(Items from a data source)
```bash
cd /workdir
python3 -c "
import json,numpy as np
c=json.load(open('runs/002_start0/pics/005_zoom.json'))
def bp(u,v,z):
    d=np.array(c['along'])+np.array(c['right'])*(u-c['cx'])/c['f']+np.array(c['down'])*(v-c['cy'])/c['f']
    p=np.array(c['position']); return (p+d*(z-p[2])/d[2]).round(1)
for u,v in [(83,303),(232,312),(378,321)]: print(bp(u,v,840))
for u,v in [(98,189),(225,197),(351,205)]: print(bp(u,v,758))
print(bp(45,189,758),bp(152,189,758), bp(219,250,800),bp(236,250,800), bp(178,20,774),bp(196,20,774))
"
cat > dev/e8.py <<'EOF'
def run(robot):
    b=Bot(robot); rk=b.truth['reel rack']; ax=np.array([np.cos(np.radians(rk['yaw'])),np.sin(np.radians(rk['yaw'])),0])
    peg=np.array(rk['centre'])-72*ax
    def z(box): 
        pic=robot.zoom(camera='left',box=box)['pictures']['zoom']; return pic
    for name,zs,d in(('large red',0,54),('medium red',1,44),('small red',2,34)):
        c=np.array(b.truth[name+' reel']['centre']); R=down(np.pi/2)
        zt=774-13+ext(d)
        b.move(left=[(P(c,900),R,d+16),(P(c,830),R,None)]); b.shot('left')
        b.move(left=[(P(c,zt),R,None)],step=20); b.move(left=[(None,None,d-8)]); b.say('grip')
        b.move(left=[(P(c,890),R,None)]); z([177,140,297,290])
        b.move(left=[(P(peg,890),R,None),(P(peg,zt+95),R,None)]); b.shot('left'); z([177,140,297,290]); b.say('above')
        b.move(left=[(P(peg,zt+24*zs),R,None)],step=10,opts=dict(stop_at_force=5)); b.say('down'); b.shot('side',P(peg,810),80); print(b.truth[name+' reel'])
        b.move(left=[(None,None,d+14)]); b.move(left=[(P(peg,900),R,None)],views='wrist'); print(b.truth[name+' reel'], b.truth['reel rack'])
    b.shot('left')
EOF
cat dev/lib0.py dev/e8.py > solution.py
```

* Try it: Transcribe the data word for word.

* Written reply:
```bash
cd /workdir
python3 -c "
import json,numpy as np
c=json.load(open('runs/002_start0/pics/005_zoom.json'))
def bp(u,v,z):
    d=np.array(c['along'])+np.array(c['right'])*(u-c['cx'])/c['f']+np.array(c['down'])*(v-c['cy'])/c['f']
    p=np.array(c['position']); return (p+d*(z-p[2])/d[2]).round(1)
for u,v in [(83,303),(232,312),(378,321)]: print(bp(u,v,840))
for u,v in [(98,189),(225,197),(351,205)]: print(bp(u,v,758))
print(bp(45,189,758),bp(152,189,758), bp(219,250,800),bp(236,250,800), bp(178,20,774),bp(196,20,774))
"
cat > dev/e8.py <<'EOF'
def run(robot):
    b=Bot(robot); rk=b.truth['reel rack']; ax=np.array([np.cos(np.radians(rk['yaw'])),np.sin(np.radians(rk['yaw'])),0])
    peg=np.array(rk['centre'])-72*ax
    def z(box): 
        pic=robot.zoom(camera='left',box=box)['pictures']['zoom']; return pic
    for name,zs,d in(('large red',0,54),('medium red',1,44),('small red',2,34)):
        c=np.array(b.truth[name+' reel']['centre']); R=down(np.pi/2)
        zt=774-13+ext(d)
        b.move(left=[(P(c,900),R,d+16),(P(c,830),R,None)]); b.shot('left')
        b.move(left=[(P(c,zt),R,None)],step=20); b.move(left=[(None,None,d-8)]); b.say('grip')
        b.move(left=[(P(c,890),R,None)]); z([177,140,297,290])
        b.move(left=[(P(peg,890),R,None),(P(peg,zt+95),R,None)]); b.shot('left'); z([177,140,297,290]); b.say('above')
        b.move(left=[(P(peg,zt+24*zs),R,None)],step=10,opts=dict(stop_at_force=5)); b.say('down'); b.shot('side',P(peg,810),80); print(b.truth[name+' reel'])
        b.move(left=[(None,None,d+14)]); b.move(left=[(P(peg,900),R,None)],views='wrist'); print(b.truth[name+' reel'], b.truth['reel rack'])
    b.shot('left')
EOF
cat dev/lib0.py dev/e8.py > solution.py
```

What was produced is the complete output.